ContourGlobal
- Company type: Public limited company
- Traded as: LSE: GLO
- Industry: Power generation
- Founded: 2005; 21 years ago
- Headquarters: London, England
- Key people: Antonio Cammisecra, President and CEO
- Revenue: $2,151.9 million (2021)
- Operating income: $370.1 million (2021)
- Net income: $79.7 million (2021)
- Parent: KKR
- Website: www.contourglobal.com

= ContourGlobal =

British power generation business

ContourGlobal Limited is a British power generation business. It was listed on the London Stock Exchange until it was acquired by KKR in December 2022.

==History==
The company was established by Joseph Brandt with financial support from Reservoir Capital Group in 2005. In June 2015 it purchased the Vorotan Cascade in Armenia for US$180 million. ContourGlobal was the subject of an initial public offering on the London Stock Exchange which raised net proceeds of £281 million in November 2017. It then agreed to acquire Acciona's solar power plants for US$1.19 billion in February 2018.

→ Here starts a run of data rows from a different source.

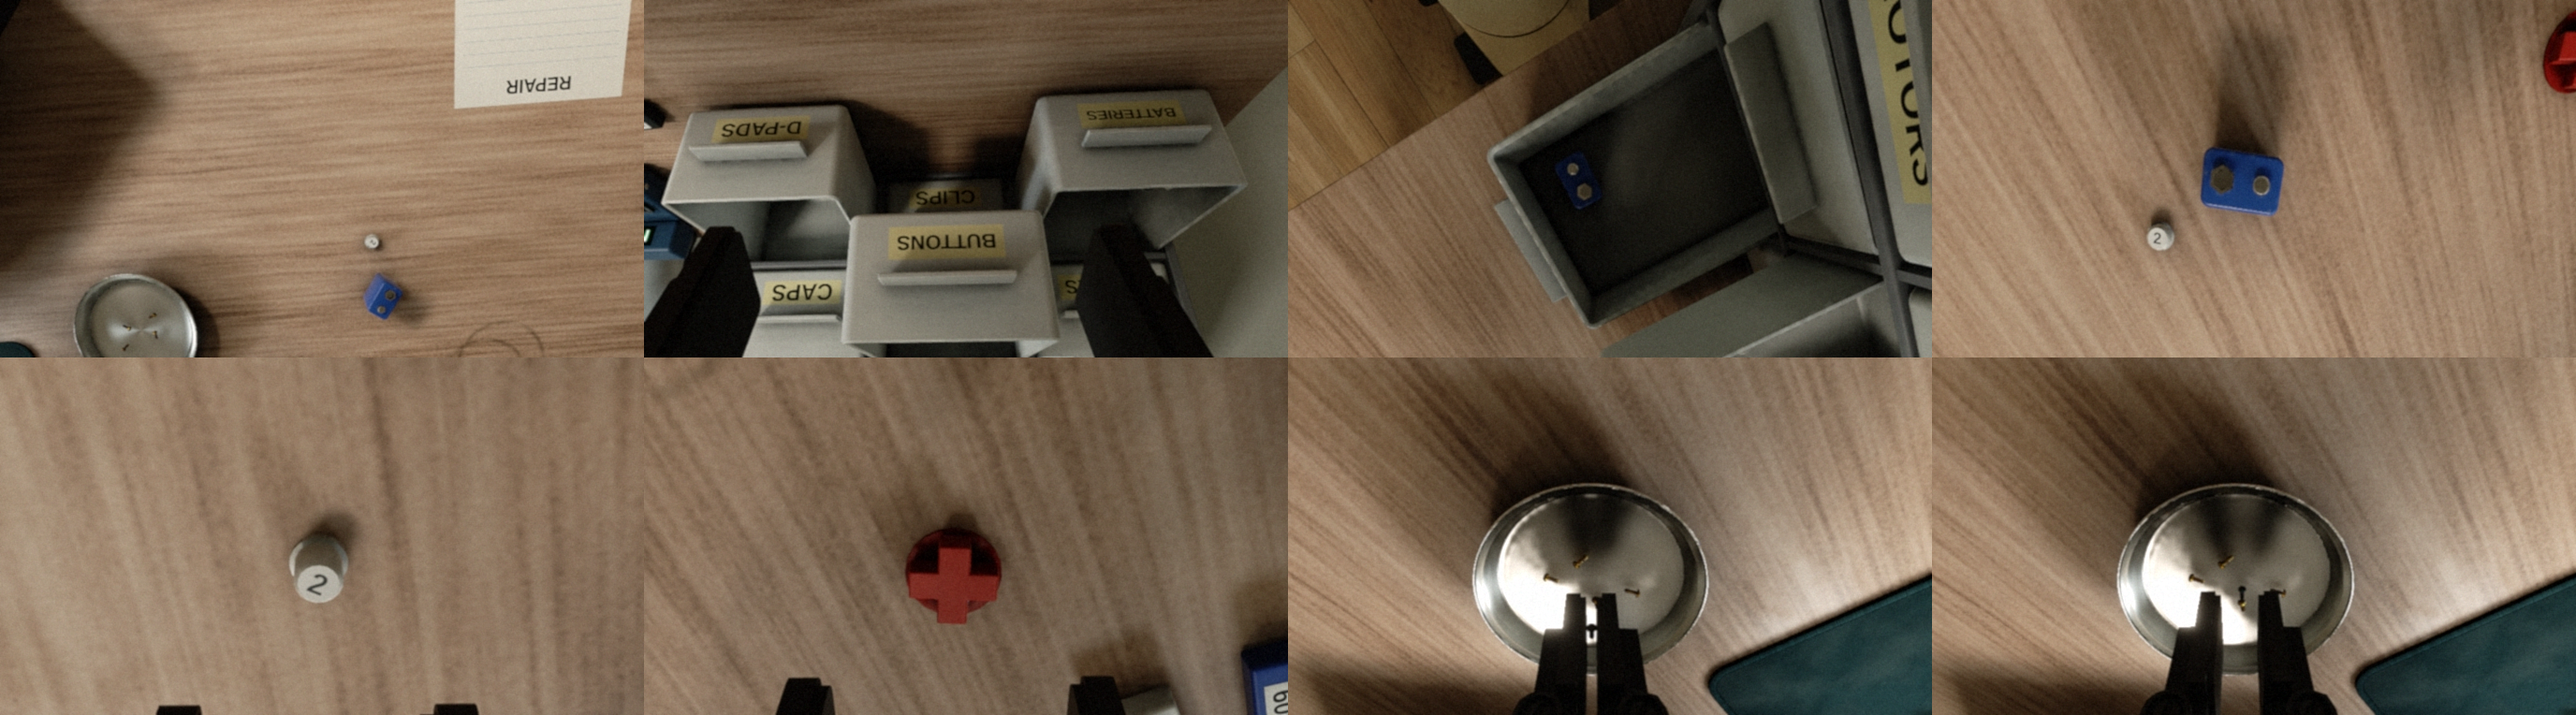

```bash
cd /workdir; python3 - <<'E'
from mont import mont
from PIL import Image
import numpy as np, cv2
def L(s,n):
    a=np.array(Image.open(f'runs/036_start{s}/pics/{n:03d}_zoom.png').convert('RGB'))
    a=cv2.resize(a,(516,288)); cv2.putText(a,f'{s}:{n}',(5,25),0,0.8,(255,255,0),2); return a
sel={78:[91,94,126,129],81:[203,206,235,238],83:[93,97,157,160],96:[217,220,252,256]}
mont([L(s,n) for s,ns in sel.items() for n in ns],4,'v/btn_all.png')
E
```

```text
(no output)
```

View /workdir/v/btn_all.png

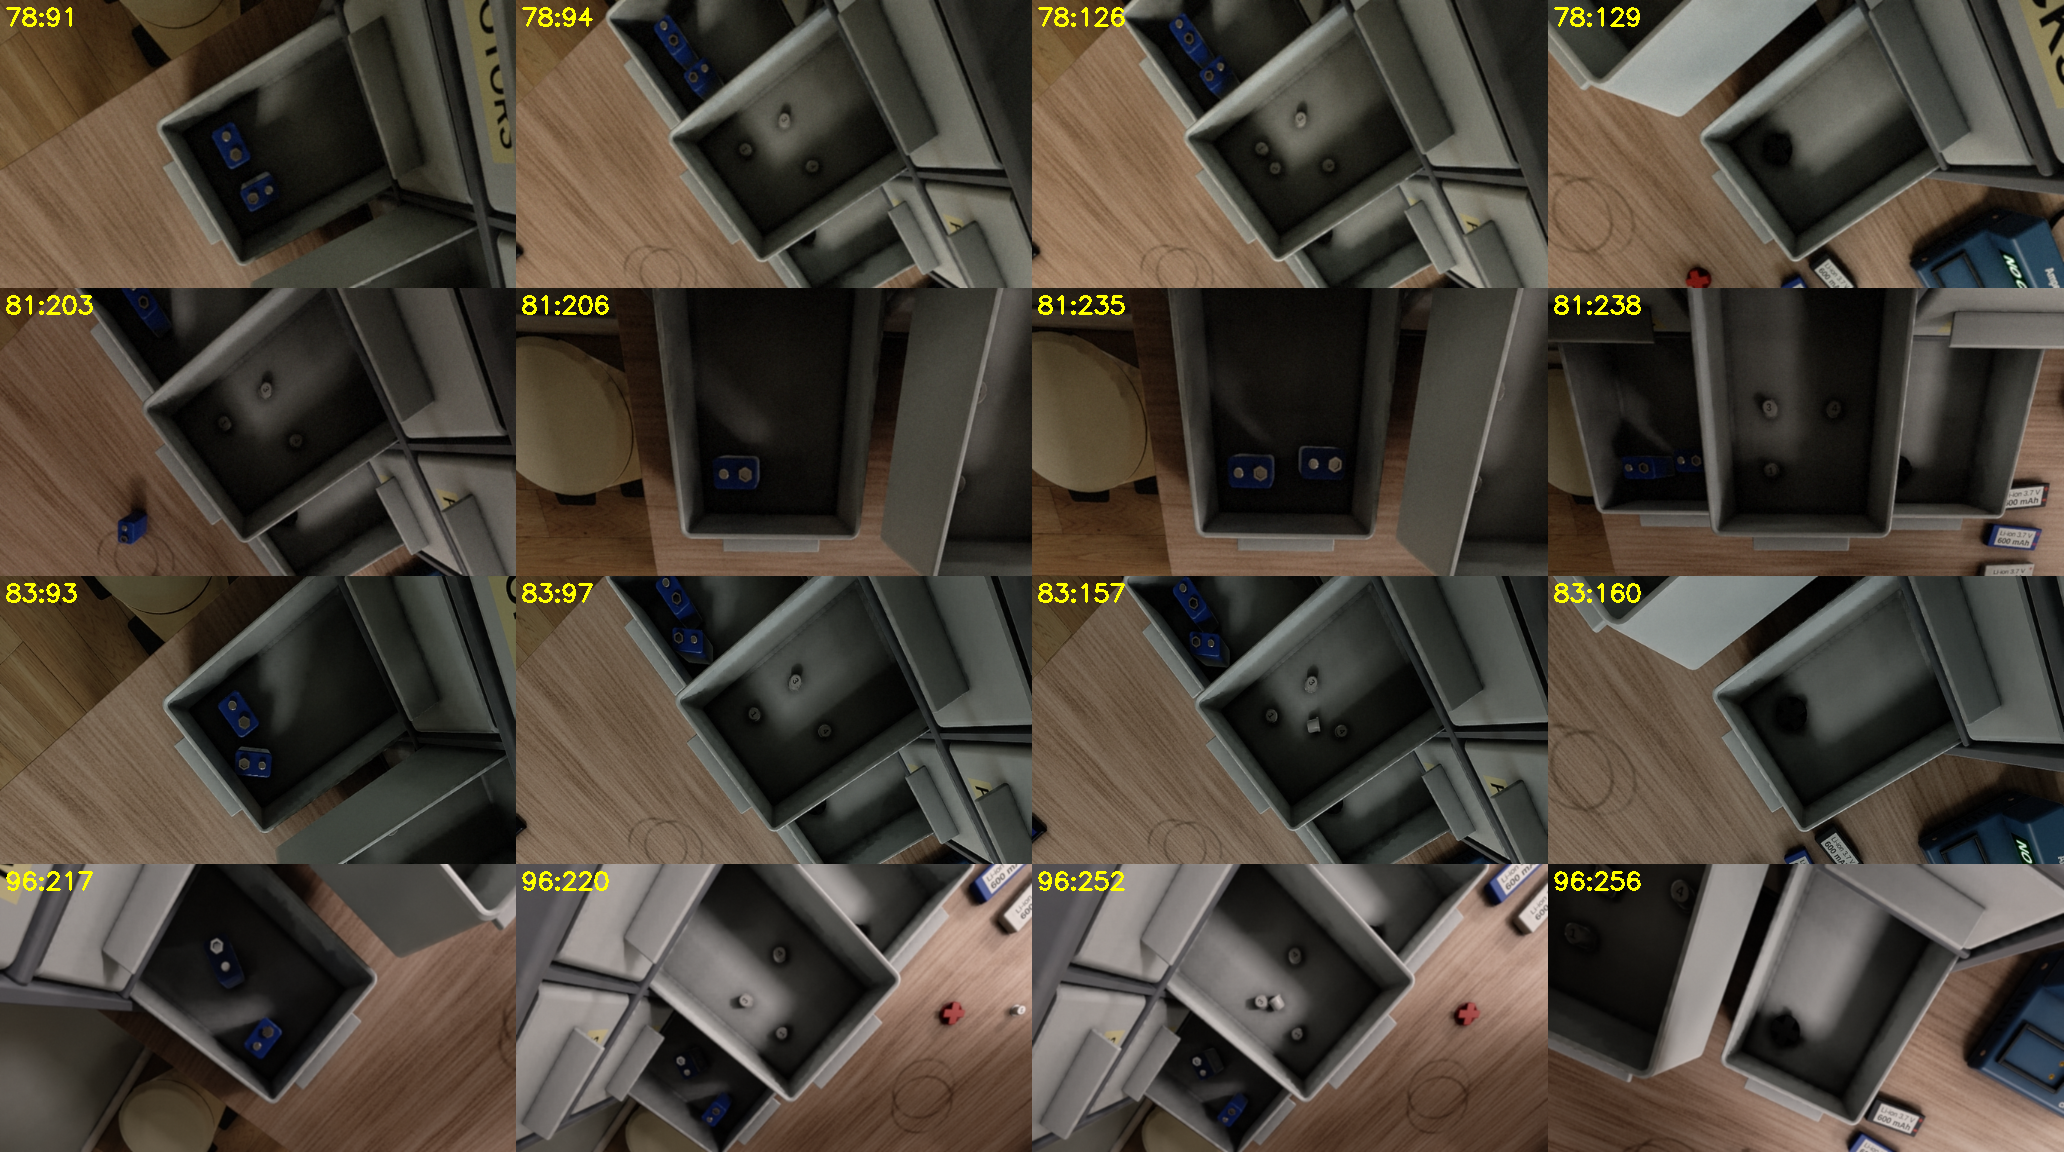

In May 2022, the board accepted an offer from KKR which valued the company at £1.75 billion. It was announced on 16 December 2022 that the court had approved the takeover, allowing the transaction to be completed.

Following the takeover, the company appointed Antonio Cammisecra as its CEO in February 2024.

In February 2025, the company issued $1.1 billion in green bonds, 60% of the proceeds of which were allocated to renewable energy projects and power storage.

The company opened a 221MW solar power plant plant in Chile in July 2025, a 185MW solar power plant plant in Colorado, US in September 2025, and a 202MW battery energy storage system in Bulgaria in January 2026.

==Operations==
As of October 2024, the company managed 5.6 GW of installed power generation capacity within 18 countries.